Department of Epidemiology, Erasmus MC University Medical Center Rotterdam, 3000 CA Rotterdam, The Netherlands.
Institute of Epidemiology, Helmholtz Zentrum München, German Research Center for Environmental Health, 85764 Neuherberg, Germany.
Genes (Basel). 2022 May 27;13(6):966. doi: 10.3390/genes13060966.
Prior studies have reported inconsistent results or less well-explored associations between sex hormones and non-alcoholic fatty liver disease (NAFLD). Here, we aimed to investigate the associations of NAFLD with sex steroids and sex hormone-binding globulin (SHBG) in the population-based study and conduct a comprehensive systematic review and meta-analysis of all published observational studies.
Analyses included 755 men and 1109 women with available data on sex steroids, SHBG, and ultrasound-based NAFLD from the Rotterdam Study. Multivariable regression models were used to examine the associations. Additionally, we searched five databases from inception to 1 April 2022 and performed a systematic review and meta-analysis. Random-effects (DerSimonian-Laird) method was used for meta-analysis, odds ratios (ORs) were calculated for the effect estimate, subgroup and leave-one-out sensitivity analyses were conducted, and meta-regression was performed to explore the pooled statistics with high heterogeneity.
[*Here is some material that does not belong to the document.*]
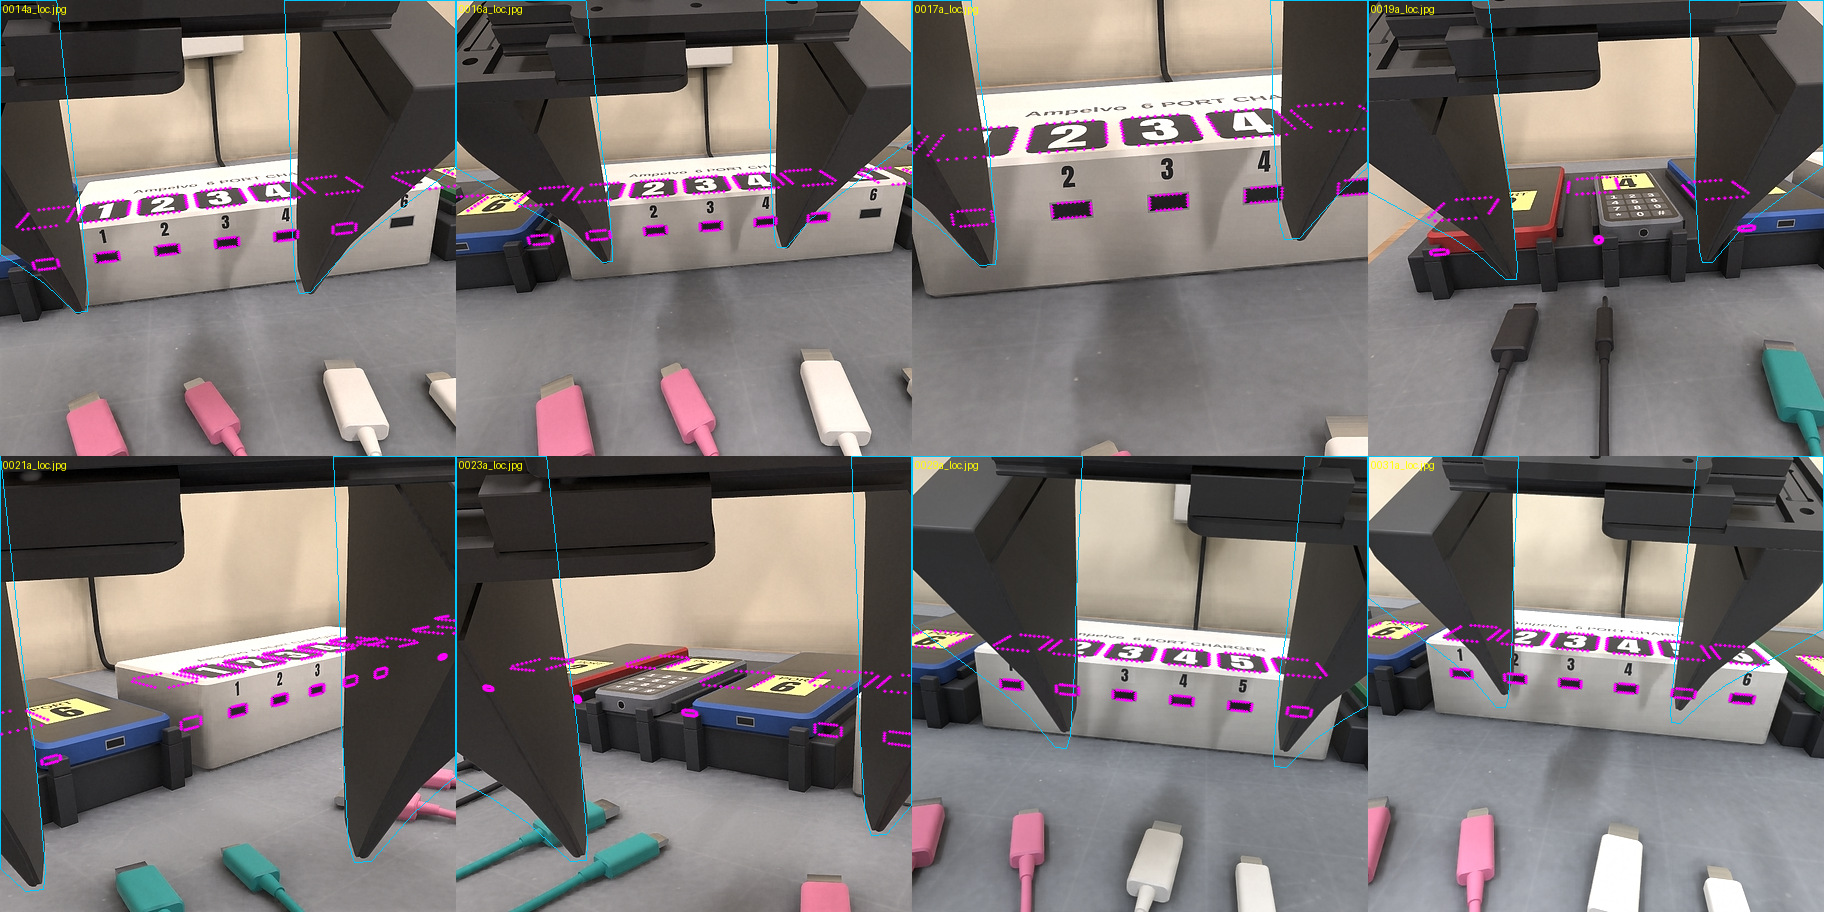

In the Rotterdam Study, lower levels of SHBG were associated with NAFLD in both sexes, while lower testosterone was associated with NAFLD only among women. Similarly, the meta-analysis of 16 studies indicated no sex-specific association between SHBG and NAFLD (men: OR = 0.37, 95%CI 0.21-0.53; women: OR = 0.40, 95%CI 0.21-0.60), yet there was a sex-specific association between testosterone and NAFLD (men: OR = 0.59, 95%CI 0.42-0.76; women: OR = 1.06, 95%CI 0.68-1.44). Moreover, men with NAFLD had lower estradiol levels than those without NAFLD.
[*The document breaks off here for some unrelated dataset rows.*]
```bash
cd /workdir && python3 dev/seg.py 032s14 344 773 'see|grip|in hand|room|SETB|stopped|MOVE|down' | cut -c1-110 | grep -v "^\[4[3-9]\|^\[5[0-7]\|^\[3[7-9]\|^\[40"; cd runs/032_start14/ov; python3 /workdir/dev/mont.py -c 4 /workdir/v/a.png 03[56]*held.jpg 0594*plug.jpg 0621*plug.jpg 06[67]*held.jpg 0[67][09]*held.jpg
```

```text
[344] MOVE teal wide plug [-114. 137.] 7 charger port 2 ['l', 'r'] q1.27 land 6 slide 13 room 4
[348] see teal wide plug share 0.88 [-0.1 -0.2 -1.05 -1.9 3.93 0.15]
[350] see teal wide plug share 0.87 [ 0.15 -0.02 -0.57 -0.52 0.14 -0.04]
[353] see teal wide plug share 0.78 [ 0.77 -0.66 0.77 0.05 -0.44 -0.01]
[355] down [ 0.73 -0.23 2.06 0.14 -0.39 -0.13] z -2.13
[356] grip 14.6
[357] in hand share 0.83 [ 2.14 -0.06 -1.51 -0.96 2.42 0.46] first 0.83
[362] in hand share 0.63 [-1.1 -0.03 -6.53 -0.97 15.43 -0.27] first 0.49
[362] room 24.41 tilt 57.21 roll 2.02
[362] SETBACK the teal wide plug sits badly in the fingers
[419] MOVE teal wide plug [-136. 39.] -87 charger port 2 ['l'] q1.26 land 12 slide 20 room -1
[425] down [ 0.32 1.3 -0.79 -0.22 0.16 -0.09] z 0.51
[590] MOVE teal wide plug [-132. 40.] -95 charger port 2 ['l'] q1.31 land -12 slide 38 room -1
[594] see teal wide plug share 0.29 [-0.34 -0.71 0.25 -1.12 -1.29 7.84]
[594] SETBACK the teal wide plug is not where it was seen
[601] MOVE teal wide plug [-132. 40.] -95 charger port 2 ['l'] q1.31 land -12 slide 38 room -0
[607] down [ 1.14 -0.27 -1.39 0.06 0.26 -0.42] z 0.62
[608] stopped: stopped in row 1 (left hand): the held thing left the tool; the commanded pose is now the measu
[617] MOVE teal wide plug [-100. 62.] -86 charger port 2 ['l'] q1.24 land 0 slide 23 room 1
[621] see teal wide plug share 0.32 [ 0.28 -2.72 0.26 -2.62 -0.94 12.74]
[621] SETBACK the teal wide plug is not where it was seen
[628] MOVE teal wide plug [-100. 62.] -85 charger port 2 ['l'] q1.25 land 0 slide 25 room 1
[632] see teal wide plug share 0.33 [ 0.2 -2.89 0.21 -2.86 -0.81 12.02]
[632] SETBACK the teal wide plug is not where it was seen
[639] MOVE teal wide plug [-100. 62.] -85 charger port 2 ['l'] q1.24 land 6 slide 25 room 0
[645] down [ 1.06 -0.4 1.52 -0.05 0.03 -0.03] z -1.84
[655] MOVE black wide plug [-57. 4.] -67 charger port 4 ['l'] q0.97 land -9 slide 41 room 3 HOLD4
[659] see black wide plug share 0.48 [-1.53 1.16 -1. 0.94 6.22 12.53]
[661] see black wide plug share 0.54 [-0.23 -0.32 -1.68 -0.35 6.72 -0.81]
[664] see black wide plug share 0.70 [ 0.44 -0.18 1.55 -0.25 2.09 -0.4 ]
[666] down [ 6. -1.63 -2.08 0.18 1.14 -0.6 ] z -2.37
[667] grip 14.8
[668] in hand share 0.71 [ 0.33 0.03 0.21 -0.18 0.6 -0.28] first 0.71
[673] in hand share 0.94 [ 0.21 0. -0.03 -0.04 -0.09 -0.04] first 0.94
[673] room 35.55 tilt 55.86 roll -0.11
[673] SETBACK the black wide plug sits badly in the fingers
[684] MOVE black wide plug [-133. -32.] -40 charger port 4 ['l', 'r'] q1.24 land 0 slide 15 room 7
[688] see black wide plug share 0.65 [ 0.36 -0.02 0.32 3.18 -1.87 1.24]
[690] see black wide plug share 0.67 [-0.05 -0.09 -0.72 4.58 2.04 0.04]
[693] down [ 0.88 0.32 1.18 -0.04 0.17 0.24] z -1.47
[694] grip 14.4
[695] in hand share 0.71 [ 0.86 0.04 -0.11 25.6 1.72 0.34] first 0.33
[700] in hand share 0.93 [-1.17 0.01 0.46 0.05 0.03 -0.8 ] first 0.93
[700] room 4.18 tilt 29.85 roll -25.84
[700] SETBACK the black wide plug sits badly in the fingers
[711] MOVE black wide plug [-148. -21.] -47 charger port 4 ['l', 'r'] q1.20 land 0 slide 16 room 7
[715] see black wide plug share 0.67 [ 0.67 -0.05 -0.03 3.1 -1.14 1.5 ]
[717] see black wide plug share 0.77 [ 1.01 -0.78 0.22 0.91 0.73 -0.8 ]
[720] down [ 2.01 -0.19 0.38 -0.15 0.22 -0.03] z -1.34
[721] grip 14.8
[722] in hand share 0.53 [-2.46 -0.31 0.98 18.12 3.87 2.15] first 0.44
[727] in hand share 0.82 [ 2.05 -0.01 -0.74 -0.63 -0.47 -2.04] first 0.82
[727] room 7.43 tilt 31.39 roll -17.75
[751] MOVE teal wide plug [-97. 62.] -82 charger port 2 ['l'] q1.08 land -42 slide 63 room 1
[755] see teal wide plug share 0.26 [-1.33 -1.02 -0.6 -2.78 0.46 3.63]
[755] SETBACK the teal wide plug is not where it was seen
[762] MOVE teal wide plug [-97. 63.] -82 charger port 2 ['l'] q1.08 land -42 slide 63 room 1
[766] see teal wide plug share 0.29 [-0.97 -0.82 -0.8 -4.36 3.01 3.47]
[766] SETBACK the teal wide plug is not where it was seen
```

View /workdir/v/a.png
Lower SHBG levels were associated with NAFLD in both sexes, but testosterone levels were associated in a sex-specific manner. In addition, our results showed estradiol with the potential as a protective factor for NAFLD in healthy men.
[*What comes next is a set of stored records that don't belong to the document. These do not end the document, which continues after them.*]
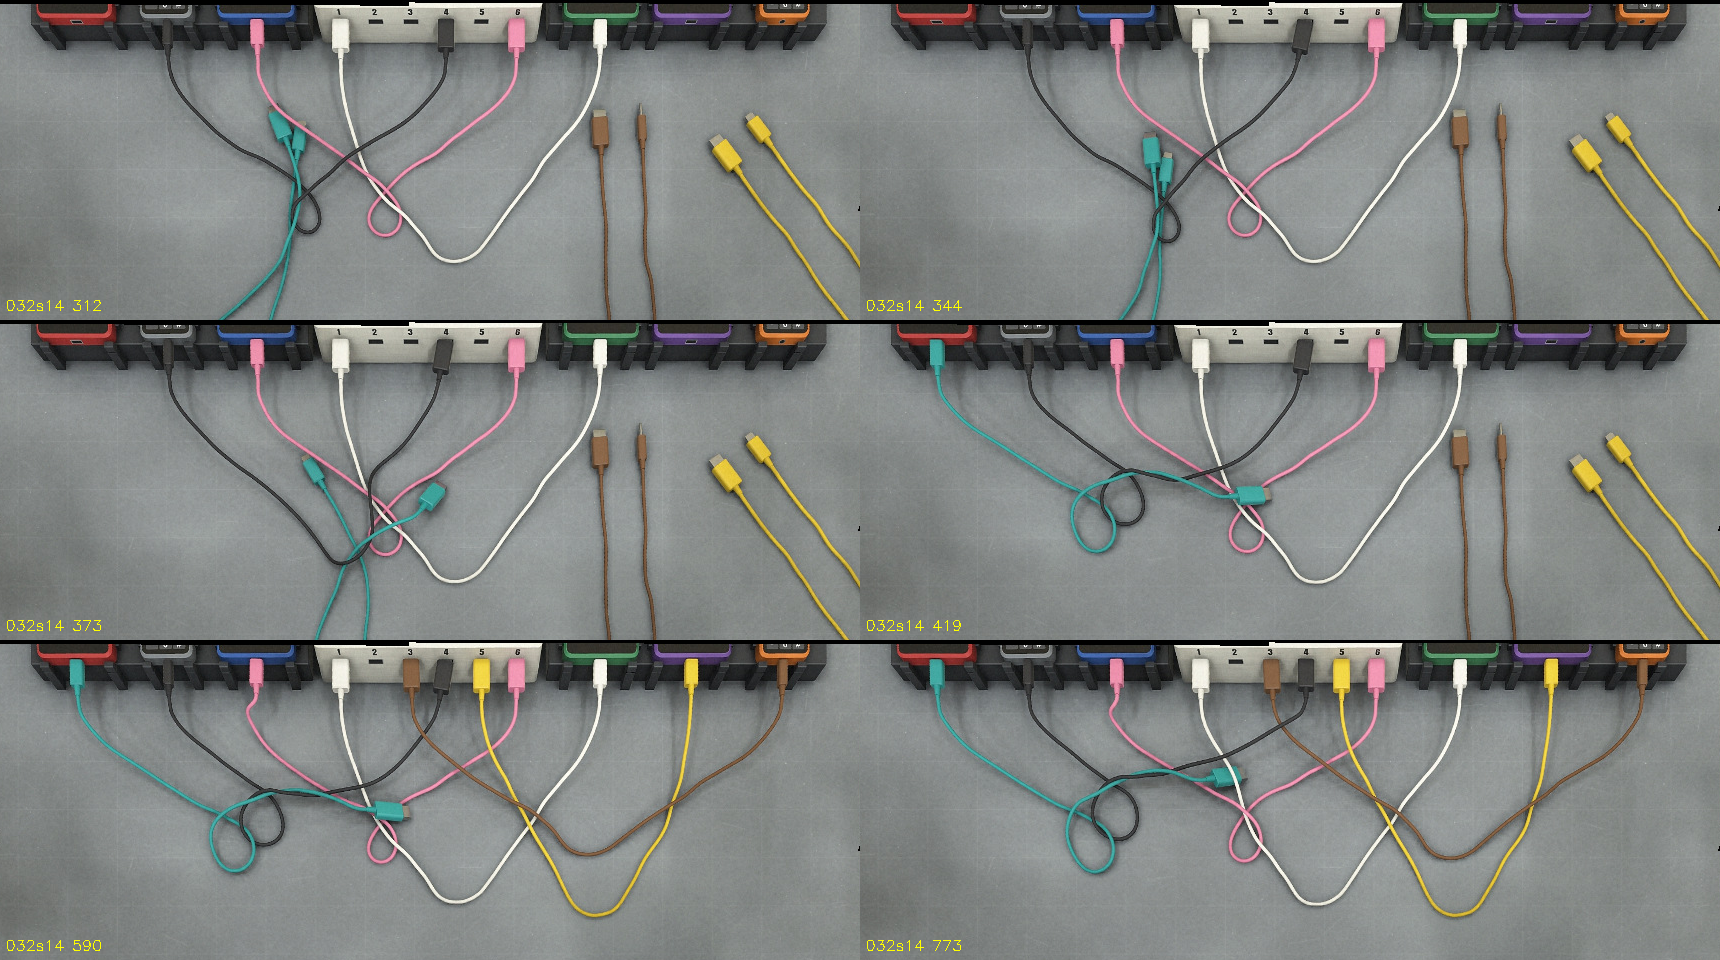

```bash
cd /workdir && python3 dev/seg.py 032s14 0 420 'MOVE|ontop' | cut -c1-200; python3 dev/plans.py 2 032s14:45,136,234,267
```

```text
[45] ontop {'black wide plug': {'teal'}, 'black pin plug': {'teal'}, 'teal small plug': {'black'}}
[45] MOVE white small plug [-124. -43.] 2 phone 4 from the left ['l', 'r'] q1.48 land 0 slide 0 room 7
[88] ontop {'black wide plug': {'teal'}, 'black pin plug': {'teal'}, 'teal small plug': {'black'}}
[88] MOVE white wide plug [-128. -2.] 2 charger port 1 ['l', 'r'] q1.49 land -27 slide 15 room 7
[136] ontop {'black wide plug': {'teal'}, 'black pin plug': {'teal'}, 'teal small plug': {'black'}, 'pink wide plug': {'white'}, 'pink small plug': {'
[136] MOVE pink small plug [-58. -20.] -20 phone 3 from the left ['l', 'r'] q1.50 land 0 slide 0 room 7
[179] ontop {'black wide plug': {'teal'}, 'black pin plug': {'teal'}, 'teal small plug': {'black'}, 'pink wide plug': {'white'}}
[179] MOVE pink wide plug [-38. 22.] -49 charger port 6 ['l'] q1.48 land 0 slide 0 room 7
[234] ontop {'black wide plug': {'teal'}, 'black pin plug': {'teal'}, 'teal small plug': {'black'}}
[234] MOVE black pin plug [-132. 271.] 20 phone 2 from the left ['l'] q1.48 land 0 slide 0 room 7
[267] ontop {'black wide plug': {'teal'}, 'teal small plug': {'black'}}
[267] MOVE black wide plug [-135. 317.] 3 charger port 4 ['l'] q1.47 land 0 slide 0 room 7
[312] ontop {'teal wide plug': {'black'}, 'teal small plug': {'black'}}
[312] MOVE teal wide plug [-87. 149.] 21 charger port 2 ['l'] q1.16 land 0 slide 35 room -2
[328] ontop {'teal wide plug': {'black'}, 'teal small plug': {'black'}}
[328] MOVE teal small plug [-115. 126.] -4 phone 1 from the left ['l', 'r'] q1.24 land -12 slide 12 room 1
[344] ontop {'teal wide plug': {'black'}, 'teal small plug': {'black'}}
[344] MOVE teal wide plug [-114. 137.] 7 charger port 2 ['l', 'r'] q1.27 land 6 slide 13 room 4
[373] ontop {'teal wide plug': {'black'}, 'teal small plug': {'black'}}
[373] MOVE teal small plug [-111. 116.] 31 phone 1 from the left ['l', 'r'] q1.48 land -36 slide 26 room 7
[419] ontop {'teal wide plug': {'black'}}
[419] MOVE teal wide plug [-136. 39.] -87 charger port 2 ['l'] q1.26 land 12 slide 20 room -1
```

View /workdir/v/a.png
先前的研究报告称,性激素与非酒精性脂肪性肝病(NAFLD)之间的关系结果不一致或研究不够充分。在这里,我们旨在调查基于人群的研究中 NAFLD 与性激素和性激素结合球蛋白(SHBG)的关联,并对所有已发表的观察性研究进行全面的系统评价和荟萃分析。
分析包括来自鹿特丹研究的 755 名男性和 1109 名女性,这些人有可用的关于性激素、SHBG 和基于超声的 NAFLD 的数据。多变量回归模型用于检验相关性。此外,我们从建库开始到 2022 年 4 月 1 日搜索了五个数据库,并进行了系统评价和荟萃分析。使用随机效应(DerSimonian-Laird)方法进行荟萃分析,计算效应估计值的比值比(OR),进行亚组和逐个剔除敏感性分析,并进行荟萃回归以探索具有高度异质性的汇总统计数据。
在鹿特丹研究中,SHBG 水平较低与两性的 NAFLD 相关,而仅在女性中,睾丸激素水平较低与 NAFLD 相关。同样,16 项研究的荟萃分析表明,SHBG 与 NAFLD 之间没有性别特异性关联(男性:OR = 0.37,95%CI 0.21-0.53;女性:OR = 0.40,95%CI 0.21-0.60),但睾丸激素与 NAFLD 之间存在性别特异性关联(男性:OR = 0.59,95%CI 0.42-0.76;女性:OR = 1.06,95%CI 0.68-1.44)。此外,患有 NAFLD 的男性的雌二醇水平低于没有 NAFLD 的男性。
SHBG 水平较低与两性的 NAFLD 相关,但睾丸激素水平与 NAFLD 呈性别特异性相关。此外,我们的结果表明,雌二醇可能是健康男性 NAFLD 的保护因素。